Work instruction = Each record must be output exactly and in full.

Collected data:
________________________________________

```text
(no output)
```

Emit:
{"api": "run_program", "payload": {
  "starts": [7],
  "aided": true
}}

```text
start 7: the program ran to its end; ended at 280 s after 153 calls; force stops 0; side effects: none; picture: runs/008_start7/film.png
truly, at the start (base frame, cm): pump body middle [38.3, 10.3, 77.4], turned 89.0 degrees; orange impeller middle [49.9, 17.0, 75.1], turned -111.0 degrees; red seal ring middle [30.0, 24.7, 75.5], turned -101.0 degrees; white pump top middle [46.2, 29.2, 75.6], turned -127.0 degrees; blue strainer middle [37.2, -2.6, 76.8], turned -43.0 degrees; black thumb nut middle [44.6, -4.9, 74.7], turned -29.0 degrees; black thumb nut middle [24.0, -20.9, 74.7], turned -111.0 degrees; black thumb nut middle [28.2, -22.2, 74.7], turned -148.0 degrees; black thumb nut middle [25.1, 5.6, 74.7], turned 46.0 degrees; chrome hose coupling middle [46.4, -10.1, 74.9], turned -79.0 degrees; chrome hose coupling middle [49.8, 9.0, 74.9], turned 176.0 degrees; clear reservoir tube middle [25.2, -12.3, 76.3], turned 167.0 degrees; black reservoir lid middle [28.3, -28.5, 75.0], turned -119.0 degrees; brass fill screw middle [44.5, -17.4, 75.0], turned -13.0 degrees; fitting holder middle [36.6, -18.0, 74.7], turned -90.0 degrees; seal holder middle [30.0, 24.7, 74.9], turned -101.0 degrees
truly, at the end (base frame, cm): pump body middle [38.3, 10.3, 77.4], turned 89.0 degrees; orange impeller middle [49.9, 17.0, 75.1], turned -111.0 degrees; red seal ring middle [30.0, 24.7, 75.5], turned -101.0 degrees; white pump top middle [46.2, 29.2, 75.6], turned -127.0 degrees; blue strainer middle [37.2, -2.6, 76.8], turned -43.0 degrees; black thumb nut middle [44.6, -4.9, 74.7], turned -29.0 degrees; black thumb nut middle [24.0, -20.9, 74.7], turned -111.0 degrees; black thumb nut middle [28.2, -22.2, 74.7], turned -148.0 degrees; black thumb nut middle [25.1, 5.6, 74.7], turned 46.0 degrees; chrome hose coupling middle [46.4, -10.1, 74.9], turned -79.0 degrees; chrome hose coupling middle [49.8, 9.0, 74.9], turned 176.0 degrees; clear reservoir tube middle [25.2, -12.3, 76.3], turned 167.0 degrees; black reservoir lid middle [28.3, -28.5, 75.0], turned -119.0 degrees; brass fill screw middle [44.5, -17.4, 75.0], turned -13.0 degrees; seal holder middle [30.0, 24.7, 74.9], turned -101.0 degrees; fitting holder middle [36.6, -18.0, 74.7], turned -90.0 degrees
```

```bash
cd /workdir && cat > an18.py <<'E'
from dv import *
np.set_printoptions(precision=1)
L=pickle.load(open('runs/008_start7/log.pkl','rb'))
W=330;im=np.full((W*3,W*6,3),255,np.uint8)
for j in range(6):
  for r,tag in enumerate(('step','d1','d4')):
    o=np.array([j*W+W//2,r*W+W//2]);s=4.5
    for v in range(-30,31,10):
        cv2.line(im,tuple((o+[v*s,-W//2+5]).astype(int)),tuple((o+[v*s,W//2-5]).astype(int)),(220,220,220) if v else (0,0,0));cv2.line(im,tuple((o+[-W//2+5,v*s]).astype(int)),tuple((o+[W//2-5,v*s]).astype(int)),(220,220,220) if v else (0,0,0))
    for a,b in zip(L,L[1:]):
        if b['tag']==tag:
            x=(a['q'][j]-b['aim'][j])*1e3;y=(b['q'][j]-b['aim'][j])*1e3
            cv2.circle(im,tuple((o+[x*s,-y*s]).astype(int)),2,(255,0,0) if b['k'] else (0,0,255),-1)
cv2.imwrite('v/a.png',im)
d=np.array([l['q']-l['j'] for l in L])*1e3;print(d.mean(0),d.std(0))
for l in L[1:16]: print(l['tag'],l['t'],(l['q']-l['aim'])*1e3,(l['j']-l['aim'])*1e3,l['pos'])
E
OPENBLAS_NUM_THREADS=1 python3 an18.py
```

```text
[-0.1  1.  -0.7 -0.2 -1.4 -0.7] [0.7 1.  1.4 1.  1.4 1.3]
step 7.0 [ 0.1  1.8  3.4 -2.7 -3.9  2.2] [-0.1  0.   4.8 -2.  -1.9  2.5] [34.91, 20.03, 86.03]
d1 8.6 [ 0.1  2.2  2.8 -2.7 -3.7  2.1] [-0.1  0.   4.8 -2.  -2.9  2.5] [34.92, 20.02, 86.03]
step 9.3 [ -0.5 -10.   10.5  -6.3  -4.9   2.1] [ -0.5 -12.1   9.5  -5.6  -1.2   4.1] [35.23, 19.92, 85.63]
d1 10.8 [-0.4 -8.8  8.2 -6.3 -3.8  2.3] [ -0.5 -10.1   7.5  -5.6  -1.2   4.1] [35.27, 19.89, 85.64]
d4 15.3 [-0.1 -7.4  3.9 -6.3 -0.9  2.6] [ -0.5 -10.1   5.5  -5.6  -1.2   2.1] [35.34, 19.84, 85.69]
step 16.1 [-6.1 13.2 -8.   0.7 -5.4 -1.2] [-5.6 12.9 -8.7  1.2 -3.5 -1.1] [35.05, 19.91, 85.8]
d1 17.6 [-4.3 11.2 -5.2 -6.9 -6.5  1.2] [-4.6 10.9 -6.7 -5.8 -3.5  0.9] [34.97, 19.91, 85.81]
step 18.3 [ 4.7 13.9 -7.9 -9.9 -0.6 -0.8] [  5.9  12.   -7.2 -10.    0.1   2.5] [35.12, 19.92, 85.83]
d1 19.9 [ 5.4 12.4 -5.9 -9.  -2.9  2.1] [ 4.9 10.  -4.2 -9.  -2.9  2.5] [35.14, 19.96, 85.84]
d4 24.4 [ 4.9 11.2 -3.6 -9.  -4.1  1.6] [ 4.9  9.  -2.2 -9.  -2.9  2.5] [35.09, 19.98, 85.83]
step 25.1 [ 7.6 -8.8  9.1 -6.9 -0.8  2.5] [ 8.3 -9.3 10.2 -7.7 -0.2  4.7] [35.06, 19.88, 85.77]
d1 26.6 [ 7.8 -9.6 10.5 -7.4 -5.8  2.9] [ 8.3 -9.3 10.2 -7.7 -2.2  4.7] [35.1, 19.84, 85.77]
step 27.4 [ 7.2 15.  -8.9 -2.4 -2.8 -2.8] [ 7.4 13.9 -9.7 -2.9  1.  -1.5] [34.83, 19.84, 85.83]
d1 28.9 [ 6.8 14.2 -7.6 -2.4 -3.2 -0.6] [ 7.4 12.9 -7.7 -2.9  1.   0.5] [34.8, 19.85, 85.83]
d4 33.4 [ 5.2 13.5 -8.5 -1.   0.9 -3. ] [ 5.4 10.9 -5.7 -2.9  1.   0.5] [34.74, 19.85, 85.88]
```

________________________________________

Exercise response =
```text
(no output)
```

Emit:
{"api": "run_program", "payload": {
  "starts": [7],
  "aided": true
}}

```text
start 7: the program ran to its end; ended at 280 s after 153 calls; force stops 0; side effects: none; picture: runs/008_start7/film.png
truly, at the start (base frame, cm): pump body middle [38.3, 10.3, 77.4], turned 89.0 degrees; orange impeller middle [49.9, 17.0, 75.1], turned -111.0 degrees; red seal ring middle [30.0, 24.7, 75.5], turned -101.0 degrees; white pump top middle [46.2, 29.2, 75.6], turned -127.0 degrees; blue strainer middle [37.2, -2.6, 76.8], turned -43.0 degrees; black thumb nut middle [44.6, -4.9, 74.7], turned -29.0 degrees; black thumb nut middle [24.0, -20.9, 74.7], turned -111.0 degrees; black thumb nut middle [28.2, -22.2, 74.7], turned -148.0 degrees; black thumb nut middle [25.1, 5.6, 74.7], turned 46.0 degrees; chrome hose coupling middle [46.4, -10.1, 74.9], turned -79.0 degrees; chrome hose coupling middle [49.8, 9.0, 74.9], turned 176.0 degrees; clear reservoir tube middle [25.2, -12.3, 76.3], turned 167.0 degrees; black reservoir lid middle [28.3, -28.5, 75.0], turned -119.0 degrees; brass fill screw middle [44.5, -17.4, 75.0], turned -13.0 degrees; fitting holder middle [36.6, -18.0, 74.7], turned -90.0 degrees; seal holder middle [30.0, 24.7, 74.9], turned -101.0 degrees
truly, at the end (base frame, cm): pump body middle [38.3, 10.3, 77.4], turned 89.0 degrees; orange impeller middle [49.9, 17.0, 75.1], turned -111.0 degrees; red seal ring middle [30.0, 24.7, 75.5], turned -101.0 degrees; white pump top middle [46.2, 29.2, 75.6], turned -127.0 degrees; blue strainer middle [37.2, -2.6, 76.8], turned -43.0 degrees; black thumb nut middle [44.6, -4.9, 74.7], turned -29.0 degrees; black thumb nut middle [24.0, -20.9, 74.7], turned -111.0 degrees; black thumb nut middle [28.2, -22.2, 74.7], turned -148.0 degrees; black thumb nut middle [25.1, 5.6, 74.7], turned 46.0 degrees; chrome hose coupling middle [46.4, -10.1, 74.9], turned -79.0 degrees; chrome hose coupling middle [49.8, 9.0, 74.9], turned 176.0 degrees; clear reservoir tube middle [25.2, -12.3, 76.3], turned 167.0 degrees; black reservoir lid middle [28.3, -28.5, 75.0], turned -119.0 degrees; brass fill screw middle [44.5, -17.4, 75.0], turned -13.0 degrees; seal holder middle [30.0, 24.7, 74.9], turned -101.0 degrees; fitting holder middle [36.6, -18.0, 74.7], turned -90.0 degrees
```

```bash
cd /workdir && cat > an18.py <<'E'
from dv import *
np.set_printoptions(precision=1)
L=pickle.load(open('runs/008_start7/log.pkl','rb'))
W=330;im=np.full((W*3,W*6,3),255,np.uint8)
for j in range(6):
  for r,tag in enumerate(('step','d1','d4')):
    o=np.array([j*W+W//2,r*W+W//2]);s=4.5
    for v in range(-30,31,10):
        cv2.line(im,tuple((o+[v*s,-W//2+5]).astype(int)),tuple((o+[v*s,W//2-5]).astype(int)),(220,220,220) if v else (0,0,0));cv2.line(im,tuple((o+[-W//2+5,v*s]).astype(int)),tuple((o+[W//2-5,v*s]).astype(int)),(220,220,220) if v else (0,0,0))
    for a,b in zip(L,L[1:]):
        if b['tag']==tag:
            x=(a['q'][j]-b['aim'][j])*1e3;y=(b['q'][j]-b['aim'][j])*1e3
            cv2.circle(im,tuple((o+[x*s,-y*s]).astype(int)),2,(255,0,0) if b['k'] else (0,0,255),-1)
cv2.imwrite('v/a.png',im)
d=np.array([l['q']-l['j'] for l in L])*1e3;print(d.mean(0),d.std(0))
for l in L[1:16]: print(l['tag'],l['t'],(l['q']-l['aim'])*1e3,(l['j']-l['aim'])*1e3,l['pos'])
E
OPENBLAS_NUM_THREADS=1 python3 an18.py
```

```text
[-0.1  1.  -0.7 -0.2 -1.4 -0.7] [0.7 1.  1.4 1.  1.4 1.3]
step 7.0 [ 0.1  1.8  3.4 -2.7 -3.9  2.2] [-0.1  0.   4.8 -2.  -1.9  2.5] [34.91, 20.03, 86.03]
d1 8.6 [ 0.1  2.2  2.8 -2.7 -3.7  2.1] [-0.1  0.   4.8 -2.  -2.9  2.5] [34.92, 20.02, 86.03]
step 9.3 [ -0.5 -10.   10.5  -6.3  -4.9   2.1] [ -0.5 -12.1   9.5  -5.6  -1.2   4.1] [35.23, 19.92, 85.63]
d1 10.8 [-0.4 -8.8  8.2 -6.3 -3.8  2.3] [ -0.5 -10.1   7.5  -5.6  -1.2   4.1] [35.27, 19.89, 85.64]
d4 15.3 [-0.1 -7.4  3.9 -6.3 -0.9  2.6] [ -0.5 -10.1   5.5  -5.6  -1.2   2.1] [35.34, 19.84, 85.69]
step 16.1 [-6.1 13.2 -8.   0.7 -5.4 -1.2] [-5.6 12.9 -8.7  1.2 -3.5 -1.1] [35.05, 19.91, 85.8]
d1 17.6 [-4.3 11.2 -5.2 -6.9 -6.5  1.2] [-4.6 10.9 -6.7 -5.8 -3.5  0.9] [34.97, 19.91, 85.81]
step 18.3 [ 4.7 13.9 -7.9 -9.9 -0.6 -0.8] [  5.9  12.   -7.2 -10.    0.1   2.5] [35.12, 19.92, 85.83]
d1 19.9 [ 5.4 12.4 -5.9 -9.  -2.9  2.1] [ 4.9 10.  -4.2 -9.  -2.9  2.5] [35.14, 19.96, 85.84]
d4 24.4 [ 4.9 11.2 -3.6 -9.  -4.1  1.6] [ 4.9  9.  -2.2 -9.  -2.9  2.5] [35.09, 19.98, 85.83]
step 25.1 [ 7.6 -8.8  9.1 -6.9 -0.8  2.5] [ 8.3 -9.3 10.2 -7.7 -0.2  4.7] [35.06, 19.88, 85.77]
d1 26.6 [ 7.8 -9.6 10.5 -7.4 -5.8  2.9] [ 8.3 -9.3 10.2 -7.7 -2.2  4.7] [35.1, 19.84, 85.77]
step 27.4 [ 7.2 15.  -8.9 -2.4 -2.8 -2.8] [ 7.4 13.9 -9.7 -2.9  1.  -1.5] [34.83, 19.84, 85.83]
d1 28.9 [ 6.8 14.2 -7.6 -2.4 -3.2 -0.6] [ 7.4 12.9 -7.7 -2.9  1.   0.5] [34.8, 19.85, 85.83]
d4 33.4 [ 5.2 13.5 -8.5 -1.   0.9 -3. ] [ 5.4 10.9 -5.7 -2.9  1.   0.5] [34.74, 19.85, 85.88]
```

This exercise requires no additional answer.